Why didn't my caramels set?! I thought I did everything according to the recipe! Am I not cooking them long enough?

kristin charpentier
Salted Pumpkin Caramels
Recipe question for: Salted Pumpkin Caramels


boulangere August 19, 2013
Taylor thermometers are my favorites as well. This is a dependable one:
Rebecca V. August 19, 2013
I went through a bunch before I settled on this one: http://www.amazon.com/Taylor-Classic-Deep-Fry-Analog-Thermometer/dp/B00004XSC9

<$10, goes up to 400F, heatproof handle, glass bulb protected at bottom, tall enough doesn't fall in the pot, dishwasher safe.
Rebecca V. August 19, 2013
Rest of answer disappeared, hmmm... it said: <$10, goes up to 400F, glass bulb protected at bottom, heatproof handle, tall enough not to fall into pot, dishwasher safe.
marialissio August 18, 2013
Wow I just learned a valuable lesson. Thanks Cynthia. I had a go at making caramel once and only once. It was a disaster. I might have another go now.
boulangere August 18, 2013
If you are using a mercury-filled candy thermometer, it can't be calibrated the way you would a bi-metalic stemmed thermometer. What you can do is immerse it in boiling water, which if you live at or near sea level, boils at of course 212º F (every 500' increase in elevation means a 1º decrease in the temperature at which water boils, so know your elevation and do the math). See where your thermometer registers and adjust your cooking time and temp accordingly, much like taking a reading of you oven with an oven thermometer.
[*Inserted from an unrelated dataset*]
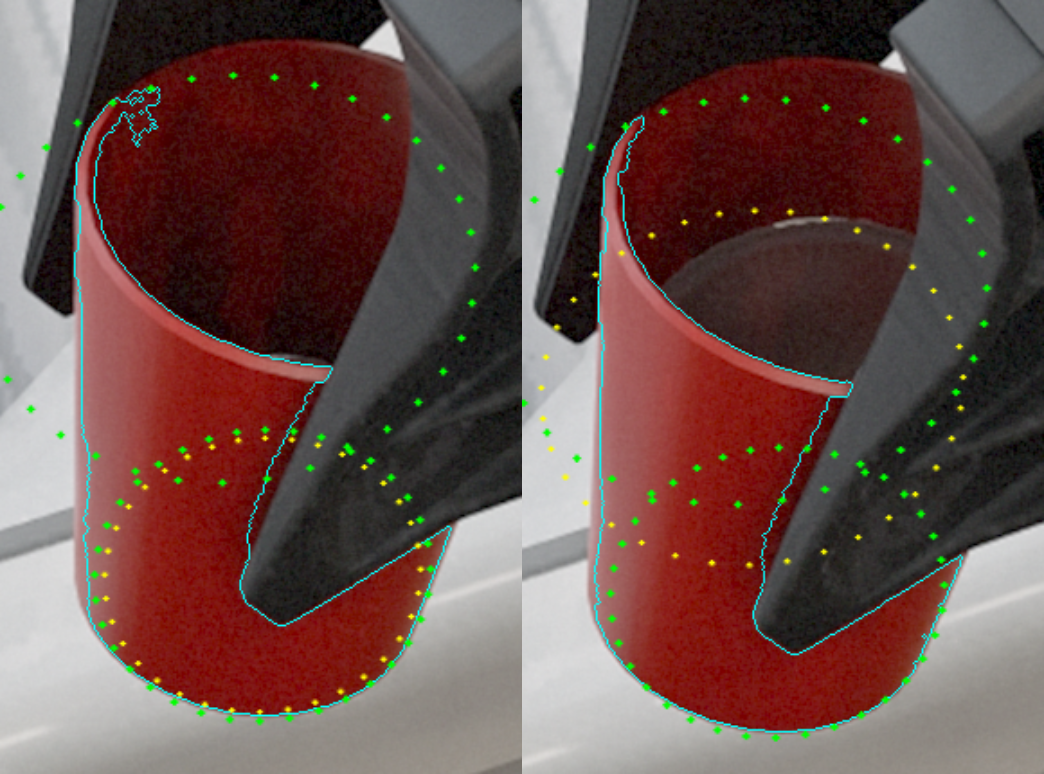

If you're using an average $10 bi-metalic stemmed thermometer, which you can calibrate, it isn't going to do you a lot of good, as its upper register is around 160º, well below caramel range. Bi-metalic stemmed thermometers that register up to 300º to 500º are available, but for a price: $100 to $300. Clearly, boiling some water and testing your mercury-filled thermometer cuts to the chase much more affordably.

Caramel which doesn't set has generally been undercooked. In other words, not enough water has been driven off. Testing your thermometer will help you in that regard, but watching it for color and smelling its aroma will do achieve the same end. Once it takes on a deep amber color and begins to give off a deeply cooked scent, you're there. It takes vigilance. Don't step away to check email. If it smells scorched, it is. If it bursts into flames, call 911.
Lindsay-Jean H. August 18, 2013
Could your thermometer be off? Maybe try calibrating it if you haven't recently.